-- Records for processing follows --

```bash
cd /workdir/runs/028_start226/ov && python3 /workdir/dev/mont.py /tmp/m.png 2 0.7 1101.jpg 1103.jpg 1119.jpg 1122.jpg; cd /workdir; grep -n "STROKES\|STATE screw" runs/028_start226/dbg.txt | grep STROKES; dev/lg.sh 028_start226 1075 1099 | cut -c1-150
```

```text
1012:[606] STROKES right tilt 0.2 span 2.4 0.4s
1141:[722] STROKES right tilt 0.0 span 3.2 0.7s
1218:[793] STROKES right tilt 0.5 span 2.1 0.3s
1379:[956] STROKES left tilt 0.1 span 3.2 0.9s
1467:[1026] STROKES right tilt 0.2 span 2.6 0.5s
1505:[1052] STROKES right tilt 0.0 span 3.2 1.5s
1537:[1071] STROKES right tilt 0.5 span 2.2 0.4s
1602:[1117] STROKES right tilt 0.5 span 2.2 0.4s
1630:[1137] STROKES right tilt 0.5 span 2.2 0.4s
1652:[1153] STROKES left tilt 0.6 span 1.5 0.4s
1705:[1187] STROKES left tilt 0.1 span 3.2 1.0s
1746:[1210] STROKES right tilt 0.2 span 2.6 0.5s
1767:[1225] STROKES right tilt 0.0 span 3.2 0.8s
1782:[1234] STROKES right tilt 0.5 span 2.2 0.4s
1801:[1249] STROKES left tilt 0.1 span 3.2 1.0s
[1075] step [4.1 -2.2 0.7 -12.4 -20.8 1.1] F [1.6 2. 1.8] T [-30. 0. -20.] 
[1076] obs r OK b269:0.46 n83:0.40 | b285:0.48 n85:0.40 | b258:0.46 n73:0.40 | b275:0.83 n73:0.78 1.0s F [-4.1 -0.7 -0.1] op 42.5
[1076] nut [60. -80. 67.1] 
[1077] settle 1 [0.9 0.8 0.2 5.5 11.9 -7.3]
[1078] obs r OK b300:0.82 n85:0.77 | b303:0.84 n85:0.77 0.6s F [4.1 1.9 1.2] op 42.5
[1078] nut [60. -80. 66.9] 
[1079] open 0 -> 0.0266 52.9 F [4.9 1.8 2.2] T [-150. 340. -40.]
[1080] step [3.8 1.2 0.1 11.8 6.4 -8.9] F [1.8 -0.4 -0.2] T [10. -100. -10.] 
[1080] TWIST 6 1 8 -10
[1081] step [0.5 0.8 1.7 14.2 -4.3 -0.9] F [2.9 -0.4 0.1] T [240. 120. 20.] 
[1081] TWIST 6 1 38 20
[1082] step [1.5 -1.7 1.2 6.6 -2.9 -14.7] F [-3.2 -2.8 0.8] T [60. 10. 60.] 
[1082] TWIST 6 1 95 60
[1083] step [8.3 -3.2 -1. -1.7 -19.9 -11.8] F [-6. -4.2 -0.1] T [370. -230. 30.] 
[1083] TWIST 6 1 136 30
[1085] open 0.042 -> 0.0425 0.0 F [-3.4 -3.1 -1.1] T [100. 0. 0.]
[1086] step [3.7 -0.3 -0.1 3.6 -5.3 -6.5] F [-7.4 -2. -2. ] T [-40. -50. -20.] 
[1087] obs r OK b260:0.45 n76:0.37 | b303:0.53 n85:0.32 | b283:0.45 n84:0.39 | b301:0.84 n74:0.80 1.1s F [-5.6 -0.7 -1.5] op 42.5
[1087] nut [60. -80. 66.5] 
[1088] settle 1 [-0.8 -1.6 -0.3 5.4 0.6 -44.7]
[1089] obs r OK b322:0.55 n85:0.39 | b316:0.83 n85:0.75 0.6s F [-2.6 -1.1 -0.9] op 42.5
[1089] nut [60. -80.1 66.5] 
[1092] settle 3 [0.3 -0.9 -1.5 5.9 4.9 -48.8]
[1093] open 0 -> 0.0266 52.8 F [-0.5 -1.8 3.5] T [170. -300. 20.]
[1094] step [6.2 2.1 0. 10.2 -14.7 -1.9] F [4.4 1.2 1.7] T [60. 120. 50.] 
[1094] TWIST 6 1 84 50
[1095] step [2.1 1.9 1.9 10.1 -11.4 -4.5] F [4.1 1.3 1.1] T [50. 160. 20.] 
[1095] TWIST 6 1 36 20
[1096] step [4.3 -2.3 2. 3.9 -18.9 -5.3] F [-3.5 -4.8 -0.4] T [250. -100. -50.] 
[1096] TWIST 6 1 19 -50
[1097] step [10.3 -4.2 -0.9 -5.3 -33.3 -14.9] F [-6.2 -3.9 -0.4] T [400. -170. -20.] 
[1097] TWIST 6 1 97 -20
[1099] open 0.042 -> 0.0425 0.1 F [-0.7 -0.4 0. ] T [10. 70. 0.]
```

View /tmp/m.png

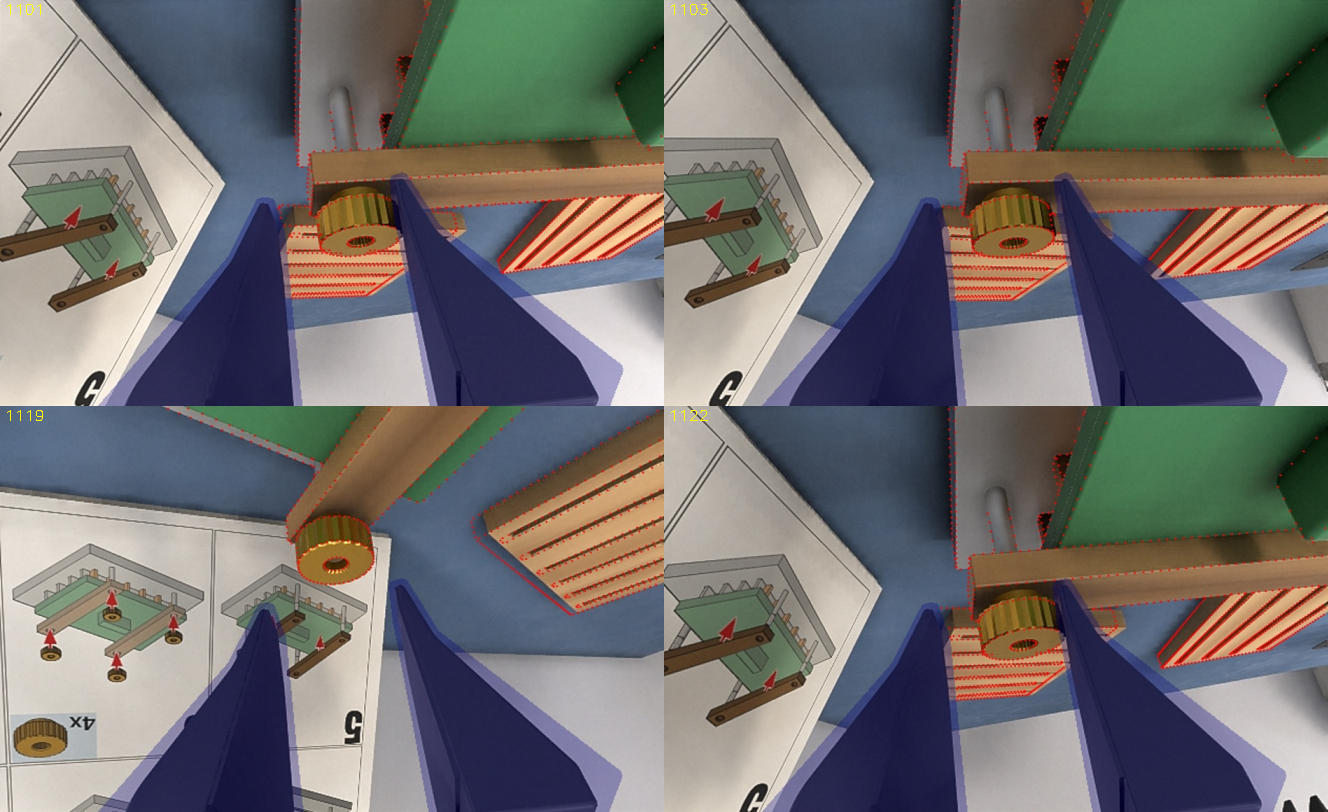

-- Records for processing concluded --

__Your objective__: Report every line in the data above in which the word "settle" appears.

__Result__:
[1077] settle 1 [0.9 0.8 0.2 5.5 11.9 -7.3]
[1088] settle 1 [-0.8 -1.6 -0.3 5.4 0.6 -44.7]
[1092] settle 3 [0.3 -0.9 -1.5 5.9 4.9 -48.8]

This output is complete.